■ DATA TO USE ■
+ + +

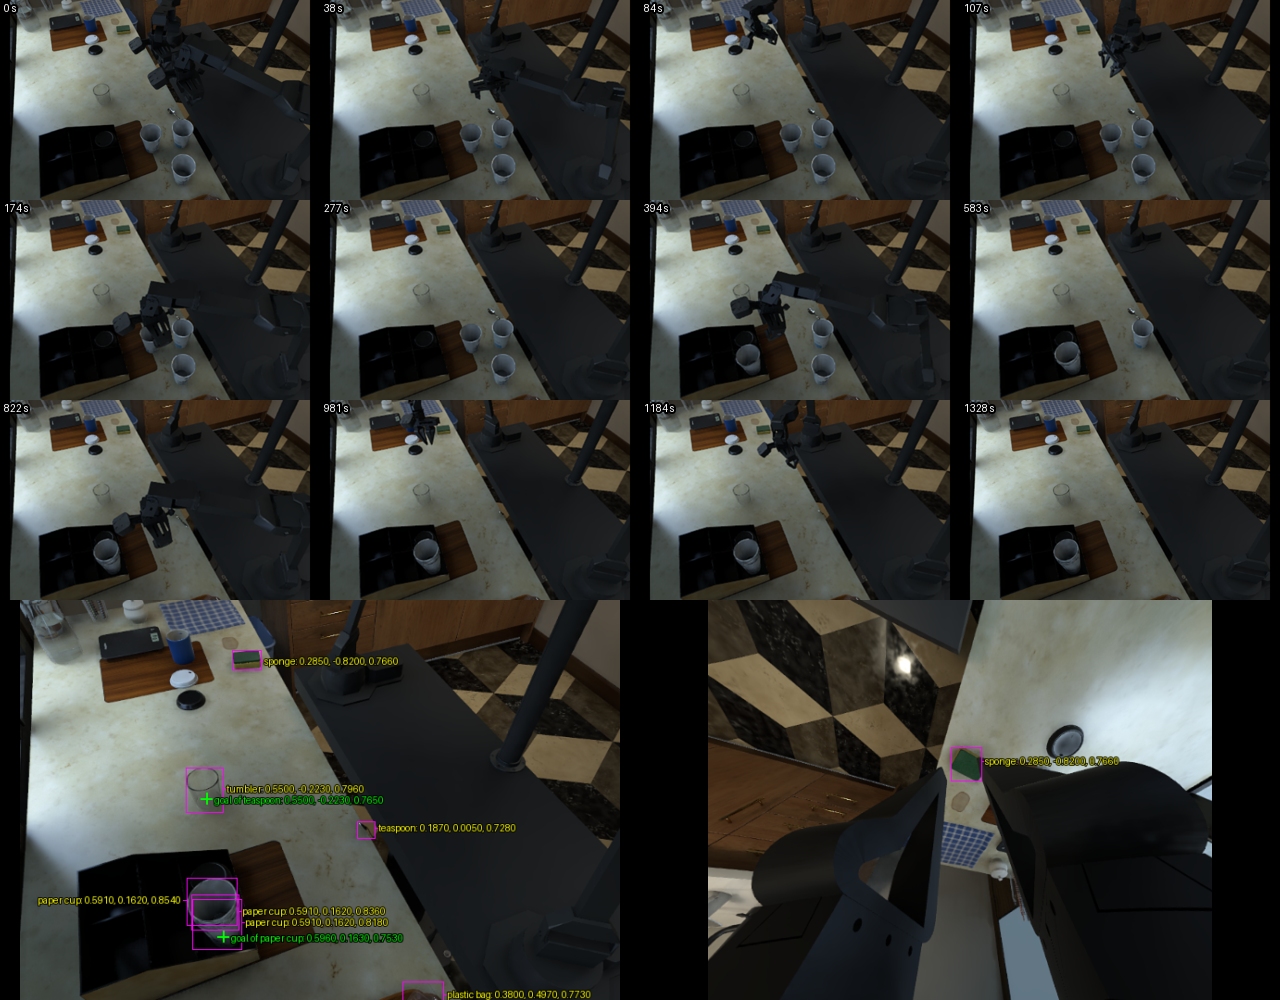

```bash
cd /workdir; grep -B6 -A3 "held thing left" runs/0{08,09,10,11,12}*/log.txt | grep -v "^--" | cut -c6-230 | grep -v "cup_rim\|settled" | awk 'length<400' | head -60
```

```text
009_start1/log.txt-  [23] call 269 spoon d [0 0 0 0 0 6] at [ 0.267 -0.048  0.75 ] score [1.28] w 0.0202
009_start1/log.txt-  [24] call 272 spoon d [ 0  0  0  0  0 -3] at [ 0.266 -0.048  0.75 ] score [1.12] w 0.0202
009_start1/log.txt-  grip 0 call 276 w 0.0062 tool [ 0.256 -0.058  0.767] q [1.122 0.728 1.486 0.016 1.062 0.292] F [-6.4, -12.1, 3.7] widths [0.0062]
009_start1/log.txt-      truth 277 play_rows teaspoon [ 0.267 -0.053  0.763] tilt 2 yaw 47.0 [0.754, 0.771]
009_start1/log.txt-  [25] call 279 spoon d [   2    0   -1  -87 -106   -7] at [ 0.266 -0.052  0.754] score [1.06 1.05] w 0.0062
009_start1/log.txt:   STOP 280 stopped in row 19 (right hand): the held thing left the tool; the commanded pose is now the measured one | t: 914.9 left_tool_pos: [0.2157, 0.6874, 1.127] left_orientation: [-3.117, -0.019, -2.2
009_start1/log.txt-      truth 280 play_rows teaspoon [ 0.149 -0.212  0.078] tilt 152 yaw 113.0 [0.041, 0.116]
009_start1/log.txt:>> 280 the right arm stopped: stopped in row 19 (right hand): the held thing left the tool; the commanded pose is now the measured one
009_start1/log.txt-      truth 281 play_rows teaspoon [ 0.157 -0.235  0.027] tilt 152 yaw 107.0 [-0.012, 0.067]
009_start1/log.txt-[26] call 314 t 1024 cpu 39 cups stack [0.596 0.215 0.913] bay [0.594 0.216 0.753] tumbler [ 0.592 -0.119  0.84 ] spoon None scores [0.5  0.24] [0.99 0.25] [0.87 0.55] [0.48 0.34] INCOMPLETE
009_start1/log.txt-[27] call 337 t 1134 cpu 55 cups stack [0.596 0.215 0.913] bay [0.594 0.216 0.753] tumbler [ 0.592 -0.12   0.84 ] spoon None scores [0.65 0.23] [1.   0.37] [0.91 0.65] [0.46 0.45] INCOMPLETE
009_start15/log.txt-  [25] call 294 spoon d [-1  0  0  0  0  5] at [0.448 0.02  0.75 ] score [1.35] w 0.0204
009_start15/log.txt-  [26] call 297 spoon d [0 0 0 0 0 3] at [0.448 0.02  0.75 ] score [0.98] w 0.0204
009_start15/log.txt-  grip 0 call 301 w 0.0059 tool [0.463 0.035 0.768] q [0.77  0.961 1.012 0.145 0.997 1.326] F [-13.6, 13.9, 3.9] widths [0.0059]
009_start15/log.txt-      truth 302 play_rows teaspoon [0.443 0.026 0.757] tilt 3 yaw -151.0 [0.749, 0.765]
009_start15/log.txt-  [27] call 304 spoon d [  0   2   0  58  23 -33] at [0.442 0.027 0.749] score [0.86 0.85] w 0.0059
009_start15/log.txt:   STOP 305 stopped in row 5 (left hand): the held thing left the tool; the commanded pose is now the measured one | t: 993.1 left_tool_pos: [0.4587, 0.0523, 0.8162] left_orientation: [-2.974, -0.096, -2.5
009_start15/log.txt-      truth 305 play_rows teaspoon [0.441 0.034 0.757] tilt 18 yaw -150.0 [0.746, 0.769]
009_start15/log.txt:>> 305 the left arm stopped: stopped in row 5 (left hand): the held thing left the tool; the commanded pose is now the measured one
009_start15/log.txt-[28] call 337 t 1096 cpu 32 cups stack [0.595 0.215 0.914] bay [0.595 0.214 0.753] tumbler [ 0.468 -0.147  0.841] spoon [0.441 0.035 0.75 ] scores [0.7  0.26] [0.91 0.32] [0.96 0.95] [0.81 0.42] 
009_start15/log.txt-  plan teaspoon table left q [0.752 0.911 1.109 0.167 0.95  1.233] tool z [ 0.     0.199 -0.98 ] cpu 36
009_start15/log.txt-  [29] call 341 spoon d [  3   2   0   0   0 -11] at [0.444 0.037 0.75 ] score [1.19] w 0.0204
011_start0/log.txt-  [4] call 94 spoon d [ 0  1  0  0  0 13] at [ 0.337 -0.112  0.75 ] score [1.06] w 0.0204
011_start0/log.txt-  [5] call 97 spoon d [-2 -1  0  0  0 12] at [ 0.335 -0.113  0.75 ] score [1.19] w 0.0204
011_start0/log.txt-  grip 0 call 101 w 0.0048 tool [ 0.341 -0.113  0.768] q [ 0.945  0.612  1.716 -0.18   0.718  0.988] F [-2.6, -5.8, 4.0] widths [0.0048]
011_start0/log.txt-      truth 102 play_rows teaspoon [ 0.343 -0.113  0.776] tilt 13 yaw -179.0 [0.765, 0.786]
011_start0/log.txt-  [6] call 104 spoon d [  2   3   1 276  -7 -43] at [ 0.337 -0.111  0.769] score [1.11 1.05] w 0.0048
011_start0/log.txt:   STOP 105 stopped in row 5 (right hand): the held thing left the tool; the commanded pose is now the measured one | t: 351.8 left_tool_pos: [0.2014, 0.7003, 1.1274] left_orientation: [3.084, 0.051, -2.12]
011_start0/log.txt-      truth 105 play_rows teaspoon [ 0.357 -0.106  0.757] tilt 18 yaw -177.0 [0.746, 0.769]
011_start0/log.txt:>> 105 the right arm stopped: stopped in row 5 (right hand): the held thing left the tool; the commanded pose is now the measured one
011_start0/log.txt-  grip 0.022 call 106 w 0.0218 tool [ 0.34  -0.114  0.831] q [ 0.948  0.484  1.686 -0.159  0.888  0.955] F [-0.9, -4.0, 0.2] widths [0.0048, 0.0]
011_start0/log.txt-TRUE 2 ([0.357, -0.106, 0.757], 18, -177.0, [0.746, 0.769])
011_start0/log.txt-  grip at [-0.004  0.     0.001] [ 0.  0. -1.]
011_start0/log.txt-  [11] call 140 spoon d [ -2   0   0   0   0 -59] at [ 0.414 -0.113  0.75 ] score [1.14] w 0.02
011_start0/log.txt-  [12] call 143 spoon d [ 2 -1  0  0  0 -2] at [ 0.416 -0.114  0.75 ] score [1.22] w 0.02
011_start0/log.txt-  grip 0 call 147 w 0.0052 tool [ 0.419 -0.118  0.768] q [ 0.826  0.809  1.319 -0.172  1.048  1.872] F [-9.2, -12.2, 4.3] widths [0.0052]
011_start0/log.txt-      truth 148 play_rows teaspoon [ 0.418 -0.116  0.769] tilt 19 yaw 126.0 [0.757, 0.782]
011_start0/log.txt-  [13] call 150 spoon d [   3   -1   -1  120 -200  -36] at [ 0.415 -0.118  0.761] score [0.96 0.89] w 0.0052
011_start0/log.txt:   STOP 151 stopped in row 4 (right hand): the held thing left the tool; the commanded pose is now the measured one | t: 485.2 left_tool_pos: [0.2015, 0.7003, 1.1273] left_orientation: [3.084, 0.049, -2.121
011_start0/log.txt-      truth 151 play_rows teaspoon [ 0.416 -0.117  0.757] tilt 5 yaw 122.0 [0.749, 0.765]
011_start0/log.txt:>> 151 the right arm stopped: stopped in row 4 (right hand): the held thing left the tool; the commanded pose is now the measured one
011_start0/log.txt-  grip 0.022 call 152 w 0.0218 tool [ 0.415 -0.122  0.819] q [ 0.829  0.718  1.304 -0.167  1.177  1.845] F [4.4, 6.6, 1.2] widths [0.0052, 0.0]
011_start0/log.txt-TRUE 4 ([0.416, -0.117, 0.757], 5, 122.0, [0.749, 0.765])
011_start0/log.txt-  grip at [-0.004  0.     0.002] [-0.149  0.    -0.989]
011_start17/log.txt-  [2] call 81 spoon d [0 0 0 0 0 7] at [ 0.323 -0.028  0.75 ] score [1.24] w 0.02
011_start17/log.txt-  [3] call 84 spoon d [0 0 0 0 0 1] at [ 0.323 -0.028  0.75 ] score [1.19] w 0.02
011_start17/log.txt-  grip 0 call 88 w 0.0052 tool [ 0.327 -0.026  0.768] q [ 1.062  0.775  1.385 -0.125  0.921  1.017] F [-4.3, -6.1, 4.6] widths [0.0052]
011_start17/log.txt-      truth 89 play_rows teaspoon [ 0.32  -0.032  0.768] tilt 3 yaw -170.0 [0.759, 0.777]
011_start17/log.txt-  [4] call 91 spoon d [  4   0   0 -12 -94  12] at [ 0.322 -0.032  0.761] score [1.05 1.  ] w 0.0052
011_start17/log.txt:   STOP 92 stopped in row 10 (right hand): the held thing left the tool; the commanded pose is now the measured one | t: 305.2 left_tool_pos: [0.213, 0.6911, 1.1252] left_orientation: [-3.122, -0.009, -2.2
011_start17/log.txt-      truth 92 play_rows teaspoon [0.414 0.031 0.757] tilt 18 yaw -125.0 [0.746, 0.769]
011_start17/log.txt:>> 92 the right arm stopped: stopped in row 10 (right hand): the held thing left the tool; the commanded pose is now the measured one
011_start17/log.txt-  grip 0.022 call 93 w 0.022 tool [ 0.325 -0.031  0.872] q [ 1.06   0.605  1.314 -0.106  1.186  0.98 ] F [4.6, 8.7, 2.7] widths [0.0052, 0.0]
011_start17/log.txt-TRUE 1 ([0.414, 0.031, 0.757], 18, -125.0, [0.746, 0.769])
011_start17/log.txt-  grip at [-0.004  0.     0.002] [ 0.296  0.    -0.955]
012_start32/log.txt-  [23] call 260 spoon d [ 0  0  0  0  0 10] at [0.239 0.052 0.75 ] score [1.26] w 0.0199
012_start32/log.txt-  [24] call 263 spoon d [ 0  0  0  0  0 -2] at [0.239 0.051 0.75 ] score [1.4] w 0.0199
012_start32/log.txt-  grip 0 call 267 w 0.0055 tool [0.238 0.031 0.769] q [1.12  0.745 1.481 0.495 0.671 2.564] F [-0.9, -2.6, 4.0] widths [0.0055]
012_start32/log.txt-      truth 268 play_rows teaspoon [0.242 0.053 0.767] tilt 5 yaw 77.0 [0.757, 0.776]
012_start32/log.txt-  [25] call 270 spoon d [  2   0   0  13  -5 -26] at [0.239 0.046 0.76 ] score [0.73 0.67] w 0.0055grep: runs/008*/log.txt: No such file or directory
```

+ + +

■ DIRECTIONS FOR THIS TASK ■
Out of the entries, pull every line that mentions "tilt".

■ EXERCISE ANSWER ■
009_start1/log.txt-      truth 277 play_rows teaspoon [ 0.267 -0.053  0.763] tilt 2 yaw 47.0 [0.754, 0.771]
009_start1/log.txt-      truth 280 play_rows teaspoon [ 0.149 -0.212  0.078] tilt 152 yaw 113.0 [0.041, 0.116]
009_start1/log.txt-      truth 281 play_rows teaspoon [ 0.157 -0.235  0.027] tilt 152 yaw 107.0 [-0.012, 0.067]
009_start15/log.txt-      truth 302 play_rows teaspoon [0.443 0.026 0.757] tilt 3 yaw -151.0 [0.749, 0.765]
009_start15/log.txt-      truth 305 play_rows teaspoon [0.441 0.034 0.757] tilt 18 yaw -150.0 [0.746, 0.769]
011_start0/log.txt-      truth 102 play_rows teaspoon [ 0.343 -0.113  0.776] tilt 13 yaw -179.0 [0.765, 0.786]
011_start0/log.txt-      truth 105 play_rows teaspoon [ 0.357 -0.106  0.757] tilt 18 yaw -177.0 [0.746, 0.769]
011_start0/log.txt-      truth 148 play_rows teaspoon [ 0.418 -0.116  0.769] tilt 19 yaw 126.0 [0.757, 0.782]
011_start0/log.txt-      truth 151 play_rows teaspoon [ 0.416 -0.117  0.757] tilt 5 yaw 122.0 [0.749, 0.765]
011_start17/log.txt-      truth 89 play_rows teaspoon [ 0.32  -0.032  0.768] tilt 3 yaw -170.0 [0.759, 0.777]
011_start17/log.txt-      truth 92 play_rows teaspoon [0.414 0.031 0.757] tilt 18 yaw -125.0 [0.746, 0.769]
012_start32/log.txt-      truth 268 play_rows teaspoon [0.242 0.053 0.767] tilt 5 yaw 77.0 [0.757, 0.776]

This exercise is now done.